New Datamonitor research predicts enormous growth in the mCRM market.

The pervasiveness of mobile devices like phones and PDAs, and the increasing bandwidth available to these devices, makes the wireless channel one that businesses, and consequently CRM vendors, cannot afford to ignore.

In 2001, the global mCRM market (B2E sales applications, B2E services applications, B2C applications), will be worth $118 million, compared to just $75 million in 2000. By 2005, its value will have increased to $1.7 billion. The growth will be driven by mCRM’s huge convenience advantage in enabling employees such as sales representatives, who are out of the office or depot most of the time, to update customer information from anywhere.

Investment in sales applications will remain the most popular area for the next five years, both because it generates the highest returns and because sales departments tend to have significant political force in companies. B2E sales applications currently account for 52% of total global mCRM investment, rising to 56% in 2005.

B2E service applications, for service representatives such as the employees of utilities, currently account for 41% of mCRM revenues, but this will shrink to just 23% by 2005. Despite mCRM’s obvious advantages in this area, worries over the viability of mCommerce and the general state of telecoms and technology stocks will constrain growth.

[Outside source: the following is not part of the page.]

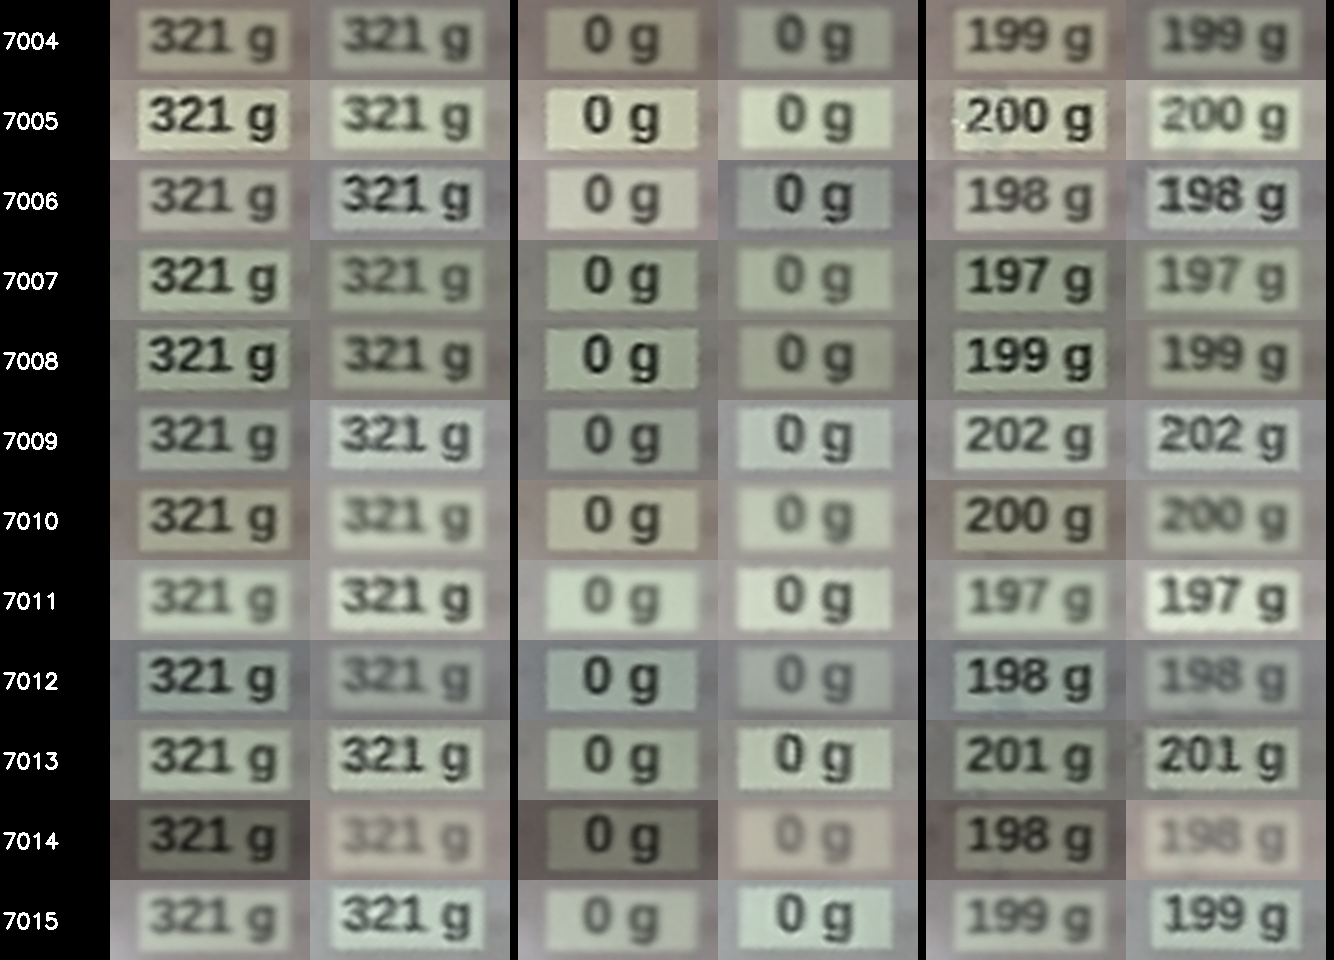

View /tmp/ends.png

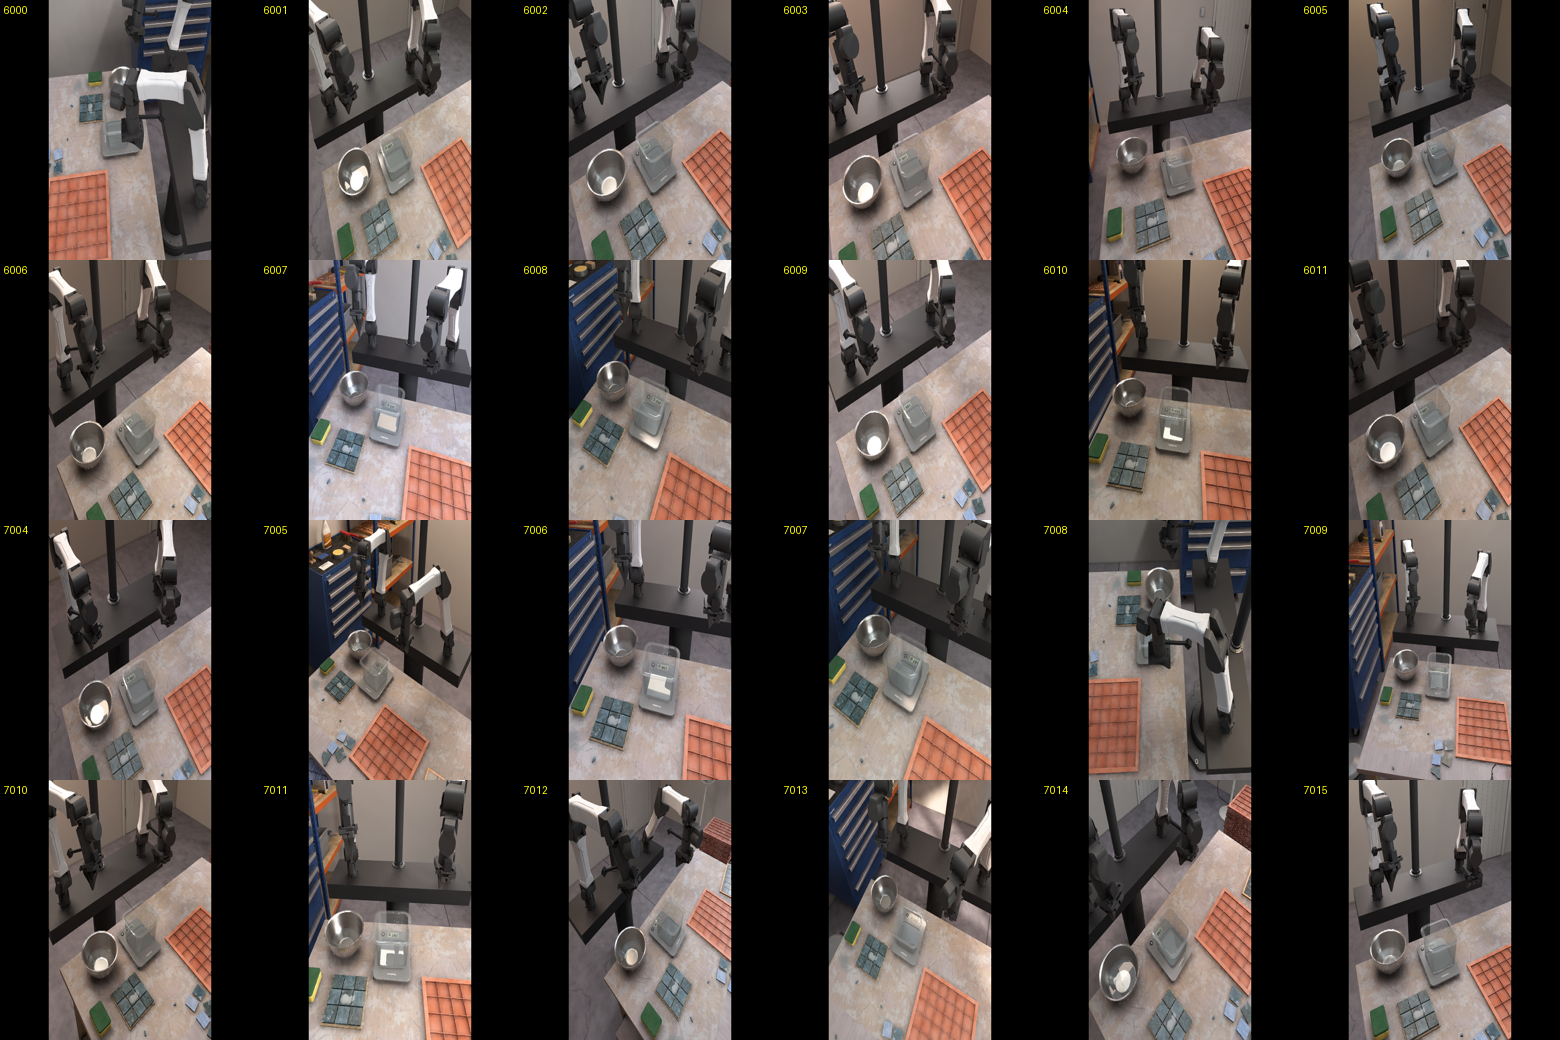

While B2E applications will still dominate the market, the B2C space will be the fastest growing over the next five years. Location-based services and local wireless networks such as Bluetooth will enable companies to market to and service their customers in a more personalized way, helping them to move ever closer to the holy grail of ‘one-to-one’ customer relationships.

mCommerce and mCRM are still very much in their infancy. The real promise of mCommerce, especially in the B2C space, still lies in the future when 3G networks become more widespread and mobile devices become more intelligent. As mCommerce becomes more of a reality, the market for business to customer (B2C) applications will really begin to take off.